Using the Saleae Logic Pro 8 to debug a CAN bus

Introduction

This page is a quick write up of how we used a logic analyzer to help solve a message loss issue when using a CAN bus. We had two TK1-SOMs connected together on a CAN bus. One of them runs Linux natively and the other runs a seL4 CAmkES application that receives CAN frames and then prints them out. We found that although the CAmkES application could correctly receive and reply to individual CAN frames, when frames were being received at the maximum rate of the bus the CAmkES application would only print out the first, last and occasionally a frame in the middle. Read more about CAN here, and here is the Saleae Logic Pro 8 site. Information about the TK1-SOM daughter board that we use is here.

Photo of CAN connected between two TK1-SOMs

Setup

Each of the TK1-SOMs have a daughter board with a MCP25625 CAN controller on them that can communicate with the processor over SPI. When a controller receives a CAN message it notifies the processor by interrupting it over a GPIO line. The processor then reads the CAN message out of the controller over SPI. We can use the LogicPro8 to probe the CAN bus, the SPI bus and also the GPIO pin that the interrupt is received on to get a feel for what is going on.

Photo of Saleae connected to TK1-SOM

Connecting to the CAN bus

Schematic of daughter board

On our daughter board (schematic above), our CAN bus pins are CAN1H, CAN1L and GND. The Logic pro only needs to be plugged into CAN1L and GND in order to decode CAN frames. We connect Channel 0 of the Logic pro as shown: (Note that the schematic above shows the bottom of the daughter board. So the order of the pins in the photo is reversed)

Closeup photo of Saleae connected to TK1-SOm

Saleae provides the Logic software which is used to collect and analyse data.

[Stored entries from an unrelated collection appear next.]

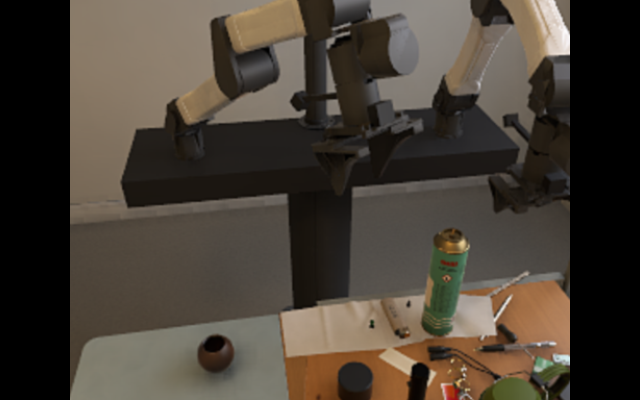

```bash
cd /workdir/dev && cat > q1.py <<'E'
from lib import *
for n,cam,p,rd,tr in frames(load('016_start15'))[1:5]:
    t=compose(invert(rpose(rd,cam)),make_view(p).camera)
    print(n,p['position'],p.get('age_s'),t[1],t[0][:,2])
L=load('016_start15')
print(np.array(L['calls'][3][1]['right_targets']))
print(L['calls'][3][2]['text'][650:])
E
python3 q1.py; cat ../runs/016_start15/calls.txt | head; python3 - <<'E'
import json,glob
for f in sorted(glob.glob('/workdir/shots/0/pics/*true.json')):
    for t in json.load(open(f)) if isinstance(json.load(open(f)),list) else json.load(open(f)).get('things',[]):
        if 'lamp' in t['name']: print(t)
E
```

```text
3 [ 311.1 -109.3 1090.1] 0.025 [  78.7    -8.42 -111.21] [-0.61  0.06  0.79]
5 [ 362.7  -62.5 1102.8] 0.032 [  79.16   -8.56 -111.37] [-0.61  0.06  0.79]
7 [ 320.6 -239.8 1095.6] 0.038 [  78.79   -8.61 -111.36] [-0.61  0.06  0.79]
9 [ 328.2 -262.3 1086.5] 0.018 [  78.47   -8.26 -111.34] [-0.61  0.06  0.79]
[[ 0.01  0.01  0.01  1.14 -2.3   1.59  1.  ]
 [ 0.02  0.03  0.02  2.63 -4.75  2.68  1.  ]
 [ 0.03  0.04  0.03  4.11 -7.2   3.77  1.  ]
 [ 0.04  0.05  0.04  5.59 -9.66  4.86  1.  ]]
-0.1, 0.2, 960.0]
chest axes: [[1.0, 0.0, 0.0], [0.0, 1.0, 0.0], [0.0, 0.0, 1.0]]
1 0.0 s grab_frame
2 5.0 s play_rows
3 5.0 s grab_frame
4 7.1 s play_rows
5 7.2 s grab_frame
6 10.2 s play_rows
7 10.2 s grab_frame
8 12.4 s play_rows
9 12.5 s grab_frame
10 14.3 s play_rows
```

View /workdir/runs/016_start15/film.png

Screenshot of Logic software

We configure Logic to collect at a rate of 50MS/s on channel 0 with 3.3+V

Screenshot of Logic software: Collection bitrate setting menu

We add CAN as an analyser for Channel 0 and set the bitrate to 125000 which is what our TK1s are configured to use.

Screenshot of Logic software: Analyser setting menu Screenshot of Logic software: Analyser setting menu, sample bitrate setting

We press start and then send one CAN message from the Linux TK1 to the seL4 TK1.

Native Linux:
ubuntu@tegra-ubuntu:\~$ cansend can0 5A1#11.22.33.44.55.66.77.88

seL4: Recv: error(0), id(5a1), data(11, 22, 33, 44, 55, 66, 77, 88)

In Logic we see that we measured the CAN message being transmitted over the bus. On the side under Decoded protocols Logic reports the fields of the message that was sent.

Screenshot of Logic software: CAN Sample result

Connecting to SPI

We now connect to the SPI bus. To do this we need to measure the CLK, MOSI and MISO. (These pins can be found at the bottom of the schematic). We connect the probe to them as follows:

Photo of attaching Saleae to SPI bus

In Logic we add the new channels and configure a SPI analyser for them.

Screenshot of Logic software: SPI Analyser setting menu

After running the scan again while sending a CAN message we now see the CAN frame sent on the bus followed by a few SPI transactions between the Processor and CAN controller.

Screenshot of Logic software: SPI Sample result

Zooming in on a single SPI transaction we see that the CAN driver send 0x03, 0x2C and the CAN controller respond with 0x01. This corresponds to Read register 0x2C (Interrupt flag register) and the register value being returned as 0x01 (Message received). Under decoded protocols you can see both CAN messages and SPI messages that were sent.

Screenshot of Logic software: SPI Sample result, Zoomed in

GPIO Interrupt line

We finally connect the probe to the interrupt line. The daughter board configures the CAN controller to interrupt over GPIO3 which is exposed as Pin 4 on pinout J5 as described in the TK1-SOM Reference guide. This is at the back of the TK1 relative to our setup and we connect the probe as shown:

Photo of attaching Saleae to GPIO interrupt

We capture a message being sent again and now we can see the CAN message being sent, the controller interrupting the GPIO line and then the processor responding to the interrupt with SPI transactions. Eventually the interrupt line is reset once the processor has read out the received CAN message from the CAN controller.